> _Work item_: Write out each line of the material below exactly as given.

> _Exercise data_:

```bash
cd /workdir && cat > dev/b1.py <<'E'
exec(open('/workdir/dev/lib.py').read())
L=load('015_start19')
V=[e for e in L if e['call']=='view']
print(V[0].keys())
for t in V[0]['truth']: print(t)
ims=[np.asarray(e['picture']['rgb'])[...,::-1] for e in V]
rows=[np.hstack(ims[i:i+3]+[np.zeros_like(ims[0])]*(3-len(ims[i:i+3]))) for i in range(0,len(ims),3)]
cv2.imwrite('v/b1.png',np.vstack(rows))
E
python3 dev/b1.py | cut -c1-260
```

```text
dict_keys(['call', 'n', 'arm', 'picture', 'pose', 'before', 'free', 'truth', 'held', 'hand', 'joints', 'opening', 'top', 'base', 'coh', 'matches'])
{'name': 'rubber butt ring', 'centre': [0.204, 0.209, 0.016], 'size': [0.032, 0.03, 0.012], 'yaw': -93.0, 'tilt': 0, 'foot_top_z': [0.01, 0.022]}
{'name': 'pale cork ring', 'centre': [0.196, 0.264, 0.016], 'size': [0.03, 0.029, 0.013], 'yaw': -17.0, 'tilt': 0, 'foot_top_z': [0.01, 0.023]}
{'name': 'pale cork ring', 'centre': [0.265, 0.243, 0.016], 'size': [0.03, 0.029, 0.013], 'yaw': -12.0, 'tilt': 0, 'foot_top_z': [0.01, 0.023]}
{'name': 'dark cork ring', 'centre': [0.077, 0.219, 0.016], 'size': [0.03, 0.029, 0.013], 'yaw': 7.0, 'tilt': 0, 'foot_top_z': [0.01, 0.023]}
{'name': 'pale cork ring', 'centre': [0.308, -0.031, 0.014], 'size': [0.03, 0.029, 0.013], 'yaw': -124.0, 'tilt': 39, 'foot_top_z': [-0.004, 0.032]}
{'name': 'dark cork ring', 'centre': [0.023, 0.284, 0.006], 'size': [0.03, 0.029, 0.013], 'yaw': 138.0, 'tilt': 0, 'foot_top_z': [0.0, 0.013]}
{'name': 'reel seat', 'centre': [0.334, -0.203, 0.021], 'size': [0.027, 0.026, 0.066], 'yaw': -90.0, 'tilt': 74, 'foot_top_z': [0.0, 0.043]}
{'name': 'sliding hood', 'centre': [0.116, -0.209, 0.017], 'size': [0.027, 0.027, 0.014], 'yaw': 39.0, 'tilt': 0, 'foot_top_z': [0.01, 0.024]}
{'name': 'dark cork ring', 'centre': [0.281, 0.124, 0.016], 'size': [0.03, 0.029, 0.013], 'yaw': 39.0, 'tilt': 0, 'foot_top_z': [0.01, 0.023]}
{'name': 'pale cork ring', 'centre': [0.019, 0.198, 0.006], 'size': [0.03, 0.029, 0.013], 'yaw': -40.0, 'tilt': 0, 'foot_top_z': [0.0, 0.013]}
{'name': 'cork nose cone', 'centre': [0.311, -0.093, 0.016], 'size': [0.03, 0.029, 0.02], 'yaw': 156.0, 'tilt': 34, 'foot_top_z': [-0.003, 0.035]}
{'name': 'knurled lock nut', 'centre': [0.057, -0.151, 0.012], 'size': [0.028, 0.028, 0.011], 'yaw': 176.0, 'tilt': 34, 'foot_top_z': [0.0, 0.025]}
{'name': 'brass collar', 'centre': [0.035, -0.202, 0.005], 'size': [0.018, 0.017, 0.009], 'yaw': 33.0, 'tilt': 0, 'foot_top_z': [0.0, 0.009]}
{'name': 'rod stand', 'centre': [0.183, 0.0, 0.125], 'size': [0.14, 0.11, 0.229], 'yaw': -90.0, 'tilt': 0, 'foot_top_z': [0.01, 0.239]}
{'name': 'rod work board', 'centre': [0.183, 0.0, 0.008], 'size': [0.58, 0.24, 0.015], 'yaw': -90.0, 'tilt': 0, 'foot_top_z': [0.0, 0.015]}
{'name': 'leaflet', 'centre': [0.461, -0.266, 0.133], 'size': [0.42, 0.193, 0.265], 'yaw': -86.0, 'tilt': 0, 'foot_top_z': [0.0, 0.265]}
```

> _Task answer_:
```bash
cd /workdir && cat > dev/b1.py <<'E'
exec(open('/workdir/dev/lib.py').read())
L=load('015_start19')
V=[e for e in L if e['call']=='view']
print(V[0].keys())
for t in V[0]['truth']: print(t)
ims=[np.asarray(e['picture']['rgb'])[...,::-1] for e in V]
rows=[np.hstack(ims[i:i+3]+[np.zeros_like(ims[0])]*(3-len(ims[i:i+3]))) for i in range(0,len(ims),3)]
cv2.imwrite('v/b1.png',np.vstack(rows))
E
python3 dev/b1.py | cut -c1-260
```

```text
dict_keys(['call', 'n', 'arm', 'picture', 'pose', 'before', 'free', 'truth', 'held', 'hand', 'joints', 'opening', 'top', 'base', 'coh', 'matches'])
{'name': 'rubber butt ring', 'centre': [0.204, 0.209, 0.016], 'size': [0.032, 0.03, 0.012], 'yaw': -93.0, 'tilt': 0, 'foot_top_z': [0.01, 0.022]}
{'name': 'pale cork ring', 'centre': [0.196, 0.264, 0.016], 'size': [0.03, 0.029, 0.013], 'yaw': -17.0, 'tilt': 0, 'foot_top_z': [0.01, 0.023]}
{'name': 'pale cork ring', 'centre': [0.265, 0.243, 0.016], 'size': [0.03, 0.029, 0.013], 'yaw': -12.0, 'tilt': 0, 'foot_top_z': [0.01, 0.023]}
{'name': 'dark cork ring', 'centre': [0.077, 0.219, 0.016], 'size': [0.03, 0.029, 0.013], 'yaw': 7.0, 'tilt': 0, 'foot_top_z': [0.01, 0.023]}
{'name': 'pale cork ring', 'centre': [0.308, -0.031, 0.014], 'size': [0.03, 0.029, 0.013], 'yaw': -124.0, 'tilt': 39, 'foot_top_z': [-0.004, 0.032]}
{'name': 'dark cork ring', 'centre': [0.023, 0.284, 0.006], 'size': [0.03, 0.029, 0.013], 'yaw': 138.0, 'tilt': 0, 'foot_top_z': [0.0, 0.013]}
{'name': 'reel seat', 'centre': [0.334, -0.203, 0.021], 'size': [0.027, 0.026, 0.066], 'yaw': -90.0, 'tilt': 74, 'foot_top_z': [0.0, 0.043]}
{'name': 'sliding hood', 'centre': [0.116, -0.209, 0.017], 'size': [0.027, 0.027, 0.014], 'yaw': 39.0, 'tilt': 0, 'foot_top_z': [0.01, 0.024]}
{'name': 'dark cork ring', 'centre': [0.281, 0.124, 0.016], 'size': [0.03, 0.029, 0.013], 'yaw': 39.0, 'tilt': 0, 'foot_top_z': [0.01, 0.023]}
{'name': 'pale cork ring', 'centre': [0.019, 0.198, 0.006], 'size': [0.03, 0.029, 0.013], 'yaw': -40.0, 'tilt': 0, 'foot_top_z': [0.0, 0.013]}
{'name': 'cork nose cone', 'centre': [0.311, -0.093, 0.016], 'size': [0.03, 0.029, 0.02], 'yaw': 156.0, 'tilt': 34, 'foot_top_z': [-0.003, 0.035]}
{'name': 'knurled lock nut', 'centre': [0.057, -0.151, 0.012], 'size': [0.028, 0.028, 0.011], 'yaw': 176.0, 'tilt': 34, 'foot_top_z': [0.0, 0.025]}
{'name': 'brass collar', 'centre': [0.035, -0.202, 0.005], 'size': [0.018, 0.017, 0.009], 'yaw': 33.0, 'tilt': 0, 'foot_top_z': [0.0, 0.009]}
{'name': 'rod stand', 'centre': [0.183, 0.0, 0.125], 'size': [0.14, 0.11, 0.229], 'yaw': -90.0, 'tilt': 0, 'foot_top_z': [0.01, 0.239]}
{'name': 'rod work board', 'centre': [0.183, 0.0, 0.008], 'size': [0.58, 0.24, 0.015], 'yaw': -90.0, 'tilt': 0, 'foot_top_z': [0.0, 0.015]}
{'name': 'leaflet', 'centre': [0.461, -0.266, 0.133], 'size': [0.42, 0.193, 0.265], 'yaw': -86.0, 'tilt': 0, 'foot_top_z': [0.0, 0.265]}
```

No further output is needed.